Facebook Executives Reiterate Interest in China


Facebook held its annual shareholder meeting Monday. Facebook CEO Mark Zuckerberg speaks during a panel discussion held as part of the China Development Forum in Beijing on March 19. Photo: Associated Press

REDWOOD CITY, Calif.—Facebook Inc. executives Monday reiterated interest in entering China, where the world’s largest social network is banned, as they answered questions at the company’s annual shareholder meeting.

“We’re learning, we’re studying about the Chinese market and we’ll see what happens,” Chief Operating Officer Sheryl Sandberg said, adding that she was in China last week.

Ms. Sandberg said she met many of Facebook’s top clients in China, who use the platform to show ads to users outside the country. Facebook doesn’t maintain an office in China, but sells ads to some Chinese companies.

Facebook’s interest in China is well-documented, though the company isn’t expected to win approval to offer its network there anytime soon.
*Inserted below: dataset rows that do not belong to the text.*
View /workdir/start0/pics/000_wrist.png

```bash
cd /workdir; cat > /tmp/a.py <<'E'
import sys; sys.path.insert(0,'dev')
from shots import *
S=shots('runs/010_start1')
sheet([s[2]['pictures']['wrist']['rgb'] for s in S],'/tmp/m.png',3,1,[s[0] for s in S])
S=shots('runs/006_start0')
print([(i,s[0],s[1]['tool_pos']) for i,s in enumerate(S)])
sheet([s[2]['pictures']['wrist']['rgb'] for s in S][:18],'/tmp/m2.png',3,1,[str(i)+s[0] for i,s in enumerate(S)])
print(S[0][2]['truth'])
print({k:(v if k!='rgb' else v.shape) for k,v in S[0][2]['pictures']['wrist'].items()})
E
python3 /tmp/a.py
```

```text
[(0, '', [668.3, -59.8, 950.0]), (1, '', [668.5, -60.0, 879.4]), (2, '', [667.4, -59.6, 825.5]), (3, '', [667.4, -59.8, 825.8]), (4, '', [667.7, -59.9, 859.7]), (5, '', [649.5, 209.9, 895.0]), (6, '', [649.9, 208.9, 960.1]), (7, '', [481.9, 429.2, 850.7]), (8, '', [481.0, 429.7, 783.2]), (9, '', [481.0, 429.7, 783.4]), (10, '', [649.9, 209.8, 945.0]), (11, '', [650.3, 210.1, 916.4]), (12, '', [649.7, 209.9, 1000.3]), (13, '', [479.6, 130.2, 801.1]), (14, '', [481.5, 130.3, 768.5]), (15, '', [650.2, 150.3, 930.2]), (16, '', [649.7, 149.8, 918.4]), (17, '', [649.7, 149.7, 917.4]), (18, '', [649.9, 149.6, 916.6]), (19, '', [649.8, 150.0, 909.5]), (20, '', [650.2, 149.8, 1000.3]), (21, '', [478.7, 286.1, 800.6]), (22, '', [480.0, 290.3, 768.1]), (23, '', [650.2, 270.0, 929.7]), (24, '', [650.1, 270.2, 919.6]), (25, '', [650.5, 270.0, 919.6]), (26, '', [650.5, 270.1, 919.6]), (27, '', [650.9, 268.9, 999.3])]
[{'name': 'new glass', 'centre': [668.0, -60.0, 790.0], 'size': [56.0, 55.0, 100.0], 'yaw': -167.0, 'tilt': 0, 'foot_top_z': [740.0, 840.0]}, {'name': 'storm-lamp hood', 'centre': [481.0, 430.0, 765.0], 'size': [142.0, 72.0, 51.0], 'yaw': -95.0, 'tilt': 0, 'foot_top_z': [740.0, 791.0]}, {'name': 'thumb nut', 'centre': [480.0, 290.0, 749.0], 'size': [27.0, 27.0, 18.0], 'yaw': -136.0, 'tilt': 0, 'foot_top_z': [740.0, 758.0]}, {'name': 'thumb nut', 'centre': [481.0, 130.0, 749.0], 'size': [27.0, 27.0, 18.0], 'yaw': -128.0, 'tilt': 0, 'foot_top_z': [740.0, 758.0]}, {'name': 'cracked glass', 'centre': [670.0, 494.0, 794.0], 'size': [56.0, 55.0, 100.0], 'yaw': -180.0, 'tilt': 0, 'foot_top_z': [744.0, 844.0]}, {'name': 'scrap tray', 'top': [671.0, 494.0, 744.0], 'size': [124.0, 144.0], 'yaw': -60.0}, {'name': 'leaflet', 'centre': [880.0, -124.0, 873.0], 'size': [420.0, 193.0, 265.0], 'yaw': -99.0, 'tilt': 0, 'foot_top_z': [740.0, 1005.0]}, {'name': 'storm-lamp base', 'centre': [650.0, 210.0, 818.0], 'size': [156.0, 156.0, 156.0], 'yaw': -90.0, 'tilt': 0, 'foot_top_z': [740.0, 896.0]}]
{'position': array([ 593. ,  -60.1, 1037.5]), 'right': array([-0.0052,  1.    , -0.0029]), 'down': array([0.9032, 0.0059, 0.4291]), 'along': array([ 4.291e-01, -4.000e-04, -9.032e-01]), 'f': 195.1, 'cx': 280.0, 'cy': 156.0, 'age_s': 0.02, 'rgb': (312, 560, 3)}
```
In March, Facebook Chief Executive Mark Zuckerberg jogged through Tiananmen Square—without a pollution mask, sparking a lot of debate on his Facebook page.

In the business portion of the meeting, shareholders approved a company plan to create a new class of shares and re-elected all eight directors including Peter Thiel, the Silicon Valley entrepreneur who recently disclosed that he had covertly backed lawsuits against Gawker Media. They also rejected five shareholder proposals, on subjects ranging from giving shareholders more of a voice at the company to gender pay equity.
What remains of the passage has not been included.